The year 1973 created many problems for the imperialists [2013]
Suite of 12 | Archival Print on paper 7 in x 9 in | 2013
Of the many magazine stories from that period that brought Dhaka readers into global circuits of awareness, perhaps no other could have expressed more misplaced optimism than the one with this headline:
“The year 1973 created many problems for Imperialists.”
Then came 9/11. September 11th, 1973. The Presidential Palace in Chile is bombed by its own Air Force. A defiant Salvador Allende refuses to surrender. The last press photograph shows Allende, democratically elected President, wearing a helmet and carrying a sub-machine gun that Castro had given him as a gift.

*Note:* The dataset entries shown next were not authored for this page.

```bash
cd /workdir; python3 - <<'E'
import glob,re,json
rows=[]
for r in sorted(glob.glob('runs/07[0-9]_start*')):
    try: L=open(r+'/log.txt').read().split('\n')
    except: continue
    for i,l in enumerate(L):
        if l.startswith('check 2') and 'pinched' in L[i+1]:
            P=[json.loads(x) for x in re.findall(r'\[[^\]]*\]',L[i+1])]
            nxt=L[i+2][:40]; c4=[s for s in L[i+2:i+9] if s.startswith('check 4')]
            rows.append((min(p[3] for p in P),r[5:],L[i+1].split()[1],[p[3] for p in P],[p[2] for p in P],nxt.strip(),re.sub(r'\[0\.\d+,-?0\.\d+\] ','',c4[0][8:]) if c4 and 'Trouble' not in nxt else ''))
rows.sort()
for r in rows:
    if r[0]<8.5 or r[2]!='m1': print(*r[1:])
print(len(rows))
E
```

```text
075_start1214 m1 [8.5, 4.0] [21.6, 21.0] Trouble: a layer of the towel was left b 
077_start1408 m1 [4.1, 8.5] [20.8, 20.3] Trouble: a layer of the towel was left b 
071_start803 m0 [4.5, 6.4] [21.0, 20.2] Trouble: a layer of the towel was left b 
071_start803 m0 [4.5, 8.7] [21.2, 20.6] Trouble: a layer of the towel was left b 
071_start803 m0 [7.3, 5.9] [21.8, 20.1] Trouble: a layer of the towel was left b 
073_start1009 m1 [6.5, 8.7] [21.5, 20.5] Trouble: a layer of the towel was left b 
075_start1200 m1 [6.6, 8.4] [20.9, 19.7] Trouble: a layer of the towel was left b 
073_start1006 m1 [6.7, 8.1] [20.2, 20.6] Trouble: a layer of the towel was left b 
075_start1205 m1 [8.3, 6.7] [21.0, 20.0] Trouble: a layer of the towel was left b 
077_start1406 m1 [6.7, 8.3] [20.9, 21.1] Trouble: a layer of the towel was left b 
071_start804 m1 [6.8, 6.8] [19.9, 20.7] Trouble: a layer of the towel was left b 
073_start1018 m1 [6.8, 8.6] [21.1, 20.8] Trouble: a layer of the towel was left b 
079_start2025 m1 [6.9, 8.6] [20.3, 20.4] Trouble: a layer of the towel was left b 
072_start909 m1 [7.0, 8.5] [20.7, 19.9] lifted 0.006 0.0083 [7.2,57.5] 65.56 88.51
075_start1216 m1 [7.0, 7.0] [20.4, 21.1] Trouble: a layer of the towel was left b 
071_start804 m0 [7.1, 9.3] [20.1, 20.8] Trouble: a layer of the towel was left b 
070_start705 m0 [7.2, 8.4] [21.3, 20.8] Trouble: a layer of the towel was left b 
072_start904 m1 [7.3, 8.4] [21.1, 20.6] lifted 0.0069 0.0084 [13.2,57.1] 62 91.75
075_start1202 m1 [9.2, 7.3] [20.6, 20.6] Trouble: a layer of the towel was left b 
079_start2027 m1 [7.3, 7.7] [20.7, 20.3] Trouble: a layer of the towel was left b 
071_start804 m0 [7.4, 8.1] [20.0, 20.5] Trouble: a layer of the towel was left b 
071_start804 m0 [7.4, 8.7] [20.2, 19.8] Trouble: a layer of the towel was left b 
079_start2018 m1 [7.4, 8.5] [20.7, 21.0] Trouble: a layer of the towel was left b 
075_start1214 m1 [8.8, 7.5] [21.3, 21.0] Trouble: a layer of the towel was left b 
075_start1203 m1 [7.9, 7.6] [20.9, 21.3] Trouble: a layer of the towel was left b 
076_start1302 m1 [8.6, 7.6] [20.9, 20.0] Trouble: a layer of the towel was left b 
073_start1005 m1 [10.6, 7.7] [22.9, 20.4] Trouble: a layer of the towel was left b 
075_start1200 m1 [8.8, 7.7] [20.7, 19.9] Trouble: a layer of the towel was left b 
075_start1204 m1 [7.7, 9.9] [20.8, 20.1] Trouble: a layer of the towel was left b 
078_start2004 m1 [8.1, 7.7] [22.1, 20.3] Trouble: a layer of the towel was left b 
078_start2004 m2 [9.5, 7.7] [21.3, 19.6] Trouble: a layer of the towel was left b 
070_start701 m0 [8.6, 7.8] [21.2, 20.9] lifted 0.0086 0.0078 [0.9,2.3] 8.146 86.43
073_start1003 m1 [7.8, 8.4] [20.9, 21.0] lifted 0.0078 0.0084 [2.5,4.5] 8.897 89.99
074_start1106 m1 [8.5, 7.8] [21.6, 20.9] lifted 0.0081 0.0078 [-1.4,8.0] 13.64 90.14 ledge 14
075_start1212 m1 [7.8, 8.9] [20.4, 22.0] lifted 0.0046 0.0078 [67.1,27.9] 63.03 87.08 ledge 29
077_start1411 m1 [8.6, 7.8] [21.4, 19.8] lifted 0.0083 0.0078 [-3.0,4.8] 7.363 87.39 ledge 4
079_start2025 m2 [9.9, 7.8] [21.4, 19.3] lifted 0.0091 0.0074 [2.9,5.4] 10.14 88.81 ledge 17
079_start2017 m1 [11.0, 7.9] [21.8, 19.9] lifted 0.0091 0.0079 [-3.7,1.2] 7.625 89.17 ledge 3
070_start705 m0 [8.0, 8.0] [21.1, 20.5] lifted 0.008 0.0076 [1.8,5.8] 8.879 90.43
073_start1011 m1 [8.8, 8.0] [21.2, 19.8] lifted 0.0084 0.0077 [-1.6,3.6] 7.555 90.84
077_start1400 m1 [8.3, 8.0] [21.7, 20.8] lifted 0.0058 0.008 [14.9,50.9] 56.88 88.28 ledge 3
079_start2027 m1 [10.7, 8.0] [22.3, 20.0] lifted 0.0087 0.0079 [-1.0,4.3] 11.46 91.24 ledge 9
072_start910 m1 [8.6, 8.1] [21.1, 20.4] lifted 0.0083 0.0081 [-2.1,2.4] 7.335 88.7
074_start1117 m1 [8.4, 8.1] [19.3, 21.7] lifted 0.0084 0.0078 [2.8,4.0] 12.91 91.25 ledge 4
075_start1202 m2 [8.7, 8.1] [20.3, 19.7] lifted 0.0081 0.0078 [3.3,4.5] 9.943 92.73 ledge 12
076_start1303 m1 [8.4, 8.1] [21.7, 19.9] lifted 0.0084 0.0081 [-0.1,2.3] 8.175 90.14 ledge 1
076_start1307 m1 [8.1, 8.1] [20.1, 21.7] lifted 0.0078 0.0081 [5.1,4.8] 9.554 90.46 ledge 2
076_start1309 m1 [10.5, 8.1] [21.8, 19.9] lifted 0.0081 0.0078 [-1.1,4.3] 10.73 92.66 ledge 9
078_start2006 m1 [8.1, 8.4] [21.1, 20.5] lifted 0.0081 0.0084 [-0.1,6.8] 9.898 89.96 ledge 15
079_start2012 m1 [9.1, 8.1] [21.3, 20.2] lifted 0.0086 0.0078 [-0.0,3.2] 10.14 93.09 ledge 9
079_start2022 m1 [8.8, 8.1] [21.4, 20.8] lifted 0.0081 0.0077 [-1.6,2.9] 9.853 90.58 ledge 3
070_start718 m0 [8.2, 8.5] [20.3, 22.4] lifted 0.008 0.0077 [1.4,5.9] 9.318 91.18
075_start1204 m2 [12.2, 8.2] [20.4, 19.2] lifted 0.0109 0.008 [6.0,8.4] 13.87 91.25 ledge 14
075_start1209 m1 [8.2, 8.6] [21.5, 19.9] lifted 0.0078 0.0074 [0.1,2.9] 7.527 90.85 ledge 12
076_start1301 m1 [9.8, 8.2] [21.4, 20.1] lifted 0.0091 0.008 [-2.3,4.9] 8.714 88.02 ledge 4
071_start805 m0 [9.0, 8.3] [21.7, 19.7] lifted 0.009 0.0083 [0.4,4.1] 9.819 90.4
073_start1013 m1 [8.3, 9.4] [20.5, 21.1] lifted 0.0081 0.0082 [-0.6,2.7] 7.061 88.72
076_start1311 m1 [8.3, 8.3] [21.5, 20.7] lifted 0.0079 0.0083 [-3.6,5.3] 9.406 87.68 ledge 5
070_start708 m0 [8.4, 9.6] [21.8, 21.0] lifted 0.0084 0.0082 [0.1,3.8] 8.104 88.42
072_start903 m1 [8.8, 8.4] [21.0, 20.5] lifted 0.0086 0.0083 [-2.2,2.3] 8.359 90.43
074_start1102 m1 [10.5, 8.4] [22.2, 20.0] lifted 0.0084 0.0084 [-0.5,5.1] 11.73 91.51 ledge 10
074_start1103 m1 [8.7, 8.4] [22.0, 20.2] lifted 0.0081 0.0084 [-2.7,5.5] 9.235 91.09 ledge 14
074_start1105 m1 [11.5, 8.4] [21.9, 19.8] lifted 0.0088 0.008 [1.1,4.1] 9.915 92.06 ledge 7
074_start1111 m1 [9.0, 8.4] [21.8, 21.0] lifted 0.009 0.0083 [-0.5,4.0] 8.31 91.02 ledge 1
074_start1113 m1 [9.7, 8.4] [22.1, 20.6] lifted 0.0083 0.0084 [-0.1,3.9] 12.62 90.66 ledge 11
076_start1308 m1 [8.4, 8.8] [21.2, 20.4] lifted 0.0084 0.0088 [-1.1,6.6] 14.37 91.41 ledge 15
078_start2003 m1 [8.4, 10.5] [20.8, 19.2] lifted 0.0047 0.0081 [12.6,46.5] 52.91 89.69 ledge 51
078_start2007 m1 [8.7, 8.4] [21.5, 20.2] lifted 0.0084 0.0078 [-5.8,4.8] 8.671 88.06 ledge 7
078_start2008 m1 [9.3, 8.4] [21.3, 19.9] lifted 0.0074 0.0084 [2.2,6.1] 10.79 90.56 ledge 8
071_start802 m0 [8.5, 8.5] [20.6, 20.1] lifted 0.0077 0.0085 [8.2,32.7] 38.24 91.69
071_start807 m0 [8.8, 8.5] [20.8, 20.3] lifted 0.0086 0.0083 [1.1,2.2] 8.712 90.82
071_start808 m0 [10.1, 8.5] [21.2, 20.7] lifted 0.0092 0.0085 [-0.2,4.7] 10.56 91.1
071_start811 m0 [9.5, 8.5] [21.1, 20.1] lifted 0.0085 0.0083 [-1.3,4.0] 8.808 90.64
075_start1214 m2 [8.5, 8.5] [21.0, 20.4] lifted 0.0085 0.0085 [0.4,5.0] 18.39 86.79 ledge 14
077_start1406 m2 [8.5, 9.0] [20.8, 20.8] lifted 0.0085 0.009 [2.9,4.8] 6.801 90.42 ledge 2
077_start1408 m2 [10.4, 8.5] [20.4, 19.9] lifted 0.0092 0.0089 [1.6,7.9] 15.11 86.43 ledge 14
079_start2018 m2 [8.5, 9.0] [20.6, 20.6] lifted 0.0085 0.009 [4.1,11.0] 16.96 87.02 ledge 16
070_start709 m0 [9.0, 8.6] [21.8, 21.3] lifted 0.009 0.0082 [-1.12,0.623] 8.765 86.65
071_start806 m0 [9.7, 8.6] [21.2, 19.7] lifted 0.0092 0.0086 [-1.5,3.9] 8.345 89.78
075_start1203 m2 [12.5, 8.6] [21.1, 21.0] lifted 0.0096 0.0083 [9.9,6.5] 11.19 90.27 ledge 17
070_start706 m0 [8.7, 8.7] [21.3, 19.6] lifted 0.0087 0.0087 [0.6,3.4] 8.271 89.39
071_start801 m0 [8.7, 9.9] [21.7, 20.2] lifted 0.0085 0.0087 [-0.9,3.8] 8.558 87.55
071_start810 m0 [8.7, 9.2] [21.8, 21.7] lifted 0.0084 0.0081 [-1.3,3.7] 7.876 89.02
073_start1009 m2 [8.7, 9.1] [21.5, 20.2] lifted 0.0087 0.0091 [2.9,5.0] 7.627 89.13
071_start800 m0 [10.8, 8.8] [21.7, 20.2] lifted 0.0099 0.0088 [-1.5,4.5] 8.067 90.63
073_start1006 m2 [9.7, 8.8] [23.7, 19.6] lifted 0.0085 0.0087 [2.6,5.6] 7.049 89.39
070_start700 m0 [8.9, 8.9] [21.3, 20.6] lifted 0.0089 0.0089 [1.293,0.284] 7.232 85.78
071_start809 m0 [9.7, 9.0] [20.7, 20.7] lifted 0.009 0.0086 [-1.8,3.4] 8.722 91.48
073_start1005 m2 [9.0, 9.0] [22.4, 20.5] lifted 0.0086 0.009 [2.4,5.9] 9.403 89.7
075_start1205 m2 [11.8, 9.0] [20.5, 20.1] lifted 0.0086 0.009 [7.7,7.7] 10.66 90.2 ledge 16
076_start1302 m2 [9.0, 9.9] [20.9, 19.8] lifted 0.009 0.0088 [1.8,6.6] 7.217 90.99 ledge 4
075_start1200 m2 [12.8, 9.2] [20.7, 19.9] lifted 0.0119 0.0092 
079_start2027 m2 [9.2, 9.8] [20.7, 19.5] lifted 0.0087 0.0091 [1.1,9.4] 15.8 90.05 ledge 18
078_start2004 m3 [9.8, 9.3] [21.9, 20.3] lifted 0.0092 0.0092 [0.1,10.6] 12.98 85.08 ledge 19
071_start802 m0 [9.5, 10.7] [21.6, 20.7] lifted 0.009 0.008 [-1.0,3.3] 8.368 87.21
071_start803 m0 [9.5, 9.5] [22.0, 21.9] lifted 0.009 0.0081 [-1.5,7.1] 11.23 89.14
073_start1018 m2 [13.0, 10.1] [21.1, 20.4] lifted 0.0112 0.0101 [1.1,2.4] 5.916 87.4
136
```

His dead body is later found inside the palace. Marquez wrote of the brutal ritual of a group of officers firing on his body together after his death. Finally a non-commissioned officer smashed his face in with his rifle butt.
Perhaps in that moment, the Dhaka editor thought US Imperialism had reached an apex of arrogance before the fall. Surely Allende’s dead body, like Che before him, would haunt the global military industrial complex forever? This final indignity would wake the global working class and set in motion a final push for world revolution.
The reality turned out cruelly different. The next six years were a tremendous consolidation of Imperial power, as one after another Latin American, African, and Asian country saw democratic governments removed and replaced by a parade of military juntas.
They would make the trains run on time. So we were told.